The health law offers a tax credit to help cover the cost for owners of a small shop. Employers with fewer than 25 full-time workers who earn an average yearly salary of $50,000 or less can get tax credits of up to 50 percent this year. Due to technical difficulties, in late November the Obama administration also announced a one-year delay in the debut of the online marketplace for small manufacturers, called the Small Business Health Option, or SHOP. Until the SHOP exchange is fully operational in November 2014, small business owners can apply for coverage through the mail, over the phone or with a broker or insurance agent.
The eventual goal is for health insurance exchanges to allow millions of individuals and small employers to access and compare insurance plans. These exchanges are central to determining whether individuals are eligible for Medicaid or premium tax credits to assist in purchasing health insurance coverage. This brings us back to that $2,000 FTE “fee” – when everything is established (as currently written), Terhaar and Baker point out that an employer will be subject to a “no coverage penalty (pay or play)” of $2,000 per full-time employee (excluding those first 30 full-time employees) if three conditions are met:
- A shop does not offer full-time employees the opportunity to enroll in minimum essential coverage under an eligible employer-sponsored plan, or
- At least one full-time employee enrolls in a health plan via a state or federally-established health insurance exchange, or
- The full-time employee receives government subsidies to pay the premiums for the health insurance exchange coverage.
That’s not all. There is also an unaffordable coverage penalty that applies if an employer offers full-time employees the opportunity to enroll in minimum essential coverage under an eligible employer-sponsored plan that is either unaffordable or does not provide at least 60 percent minimum value, which means at least 60 percent of the healthcare costs are covered by the plan,” notes Terhaar and Baker. “Using the Internal Revenue Service safe harbor method, a plan is unaffordable if the full-time employee’s premium payments for self-only insurance coverage are more than 9.5 percent of W-2 income.”

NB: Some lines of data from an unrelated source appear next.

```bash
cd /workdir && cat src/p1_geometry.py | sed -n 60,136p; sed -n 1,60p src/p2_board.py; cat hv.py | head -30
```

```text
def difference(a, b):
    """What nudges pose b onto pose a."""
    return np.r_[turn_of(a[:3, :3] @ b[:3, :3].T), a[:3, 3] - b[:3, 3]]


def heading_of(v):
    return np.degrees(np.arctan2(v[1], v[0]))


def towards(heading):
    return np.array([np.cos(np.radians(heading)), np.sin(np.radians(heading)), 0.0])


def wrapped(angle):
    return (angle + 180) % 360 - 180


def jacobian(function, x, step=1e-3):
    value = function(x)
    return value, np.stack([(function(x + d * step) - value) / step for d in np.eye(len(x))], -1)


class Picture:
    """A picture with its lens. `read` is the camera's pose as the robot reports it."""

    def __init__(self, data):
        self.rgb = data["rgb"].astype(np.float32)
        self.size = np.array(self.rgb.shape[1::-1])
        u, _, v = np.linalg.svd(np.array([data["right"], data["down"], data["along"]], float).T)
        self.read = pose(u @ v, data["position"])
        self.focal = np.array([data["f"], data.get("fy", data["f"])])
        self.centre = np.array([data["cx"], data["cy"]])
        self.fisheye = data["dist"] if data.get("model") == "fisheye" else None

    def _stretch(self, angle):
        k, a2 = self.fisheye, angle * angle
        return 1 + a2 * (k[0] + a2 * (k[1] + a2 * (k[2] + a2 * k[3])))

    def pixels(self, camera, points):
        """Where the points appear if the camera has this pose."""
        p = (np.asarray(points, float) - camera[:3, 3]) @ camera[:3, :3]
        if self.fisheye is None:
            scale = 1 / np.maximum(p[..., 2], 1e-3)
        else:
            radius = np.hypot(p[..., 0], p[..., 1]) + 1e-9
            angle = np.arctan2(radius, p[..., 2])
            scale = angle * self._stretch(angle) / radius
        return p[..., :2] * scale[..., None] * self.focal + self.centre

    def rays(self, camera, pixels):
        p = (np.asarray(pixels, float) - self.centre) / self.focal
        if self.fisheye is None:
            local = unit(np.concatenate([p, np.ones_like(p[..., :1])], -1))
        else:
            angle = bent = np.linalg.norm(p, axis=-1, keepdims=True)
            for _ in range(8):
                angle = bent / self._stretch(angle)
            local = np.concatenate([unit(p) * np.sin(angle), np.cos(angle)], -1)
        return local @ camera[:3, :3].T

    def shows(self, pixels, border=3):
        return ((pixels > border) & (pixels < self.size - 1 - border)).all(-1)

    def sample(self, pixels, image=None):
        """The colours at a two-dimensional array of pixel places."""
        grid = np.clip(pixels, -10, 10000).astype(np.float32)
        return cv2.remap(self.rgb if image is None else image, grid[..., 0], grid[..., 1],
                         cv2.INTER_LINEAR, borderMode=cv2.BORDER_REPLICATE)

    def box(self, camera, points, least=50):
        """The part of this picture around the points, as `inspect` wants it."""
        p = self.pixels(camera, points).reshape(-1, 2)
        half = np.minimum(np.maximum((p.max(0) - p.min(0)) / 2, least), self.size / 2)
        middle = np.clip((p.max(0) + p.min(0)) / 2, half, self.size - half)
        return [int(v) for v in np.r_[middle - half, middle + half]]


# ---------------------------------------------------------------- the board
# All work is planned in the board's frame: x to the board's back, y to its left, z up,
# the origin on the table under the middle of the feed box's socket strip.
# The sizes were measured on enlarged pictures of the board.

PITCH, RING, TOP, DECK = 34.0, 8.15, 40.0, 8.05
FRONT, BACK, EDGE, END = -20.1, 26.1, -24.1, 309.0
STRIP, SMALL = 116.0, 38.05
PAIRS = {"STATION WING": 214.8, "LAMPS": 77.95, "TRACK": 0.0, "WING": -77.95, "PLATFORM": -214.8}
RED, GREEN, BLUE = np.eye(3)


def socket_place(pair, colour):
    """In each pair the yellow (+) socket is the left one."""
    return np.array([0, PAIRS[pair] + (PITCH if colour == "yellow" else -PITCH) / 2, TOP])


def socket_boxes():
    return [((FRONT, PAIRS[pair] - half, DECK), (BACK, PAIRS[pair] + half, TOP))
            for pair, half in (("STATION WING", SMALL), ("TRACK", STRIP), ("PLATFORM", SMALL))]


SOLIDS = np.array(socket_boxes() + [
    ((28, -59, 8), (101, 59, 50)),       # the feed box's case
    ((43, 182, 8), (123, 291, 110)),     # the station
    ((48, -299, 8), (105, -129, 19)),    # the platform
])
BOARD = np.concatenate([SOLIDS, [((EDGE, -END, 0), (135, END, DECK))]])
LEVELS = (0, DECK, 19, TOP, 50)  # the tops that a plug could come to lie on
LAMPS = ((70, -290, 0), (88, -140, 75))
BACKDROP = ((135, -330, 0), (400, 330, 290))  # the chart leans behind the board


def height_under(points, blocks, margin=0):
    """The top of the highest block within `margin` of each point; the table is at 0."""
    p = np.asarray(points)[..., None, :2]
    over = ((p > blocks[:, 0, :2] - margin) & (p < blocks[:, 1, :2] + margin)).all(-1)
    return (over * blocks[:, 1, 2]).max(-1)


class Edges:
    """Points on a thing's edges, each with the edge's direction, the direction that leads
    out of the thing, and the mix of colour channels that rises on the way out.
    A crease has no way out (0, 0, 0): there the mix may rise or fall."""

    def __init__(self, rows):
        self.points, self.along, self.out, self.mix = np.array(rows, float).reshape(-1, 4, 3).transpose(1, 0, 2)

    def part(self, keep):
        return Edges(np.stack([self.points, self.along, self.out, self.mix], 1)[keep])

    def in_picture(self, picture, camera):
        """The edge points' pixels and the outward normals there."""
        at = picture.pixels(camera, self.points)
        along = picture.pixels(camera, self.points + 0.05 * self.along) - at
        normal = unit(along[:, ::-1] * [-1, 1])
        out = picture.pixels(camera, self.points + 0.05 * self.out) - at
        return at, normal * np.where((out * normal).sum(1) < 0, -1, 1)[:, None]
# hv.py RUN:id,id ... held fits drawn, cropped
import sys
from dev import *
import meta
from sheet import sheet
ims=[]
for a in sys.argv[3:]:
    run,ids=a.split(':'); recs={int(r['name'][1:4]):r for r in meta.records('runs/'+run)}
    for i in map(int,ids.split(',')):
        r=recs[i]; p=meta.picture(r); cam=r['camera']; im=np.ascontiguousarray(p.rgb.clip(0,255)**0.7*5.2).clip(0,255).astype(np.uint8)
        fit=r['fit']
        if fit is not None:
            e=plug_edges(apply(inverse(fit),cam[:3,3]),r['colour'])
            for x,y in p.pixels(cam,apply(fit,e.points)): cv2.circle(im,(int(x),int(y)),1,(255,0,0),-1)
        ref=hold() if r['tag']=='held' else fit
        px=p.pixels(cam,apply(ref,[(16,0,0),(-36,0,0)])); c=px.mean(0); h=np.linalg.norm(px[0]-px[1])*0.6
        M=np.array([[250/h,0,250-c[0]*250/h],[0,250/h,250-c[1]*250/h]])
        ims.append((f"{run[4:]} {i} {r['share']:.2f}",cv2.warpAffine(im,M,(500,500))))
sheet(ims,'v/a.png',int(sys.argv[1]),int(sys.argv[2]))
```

There’s more. “If at least one full-time employee enrolls in an exchange and is certified to receive a government subsidy, the manufacturer is subject to a penalty of $3,000 for each full-time employee who enrolls in the exchange and receives a subsidy,” states Terhaar and Baker. “The government subsidies are available for individuals whose household income is between 100 percent and 400 percent of the federal poverty level — currently $92,200 for a family of four. Full-time employees whose household income is below 133 percent of the poverty level will be covered by Medicaid, unless the state opts out of this provision of the new law.”
BAD MEDICINE
These are just some of the Obamacare taxes and fees that insurers are warning customers they’re passing on to them. In its report “Sticker Shock! 2014 Obamacare Taxes,” (December 31, 2013), World Net Daily reports that “there are more than 20 new or higher hidden taxes that will cost more than $675 billion over the next decade, such as the medical equipment levy that will make heart valves, stents, pacemakers and other medical devices more expensive.”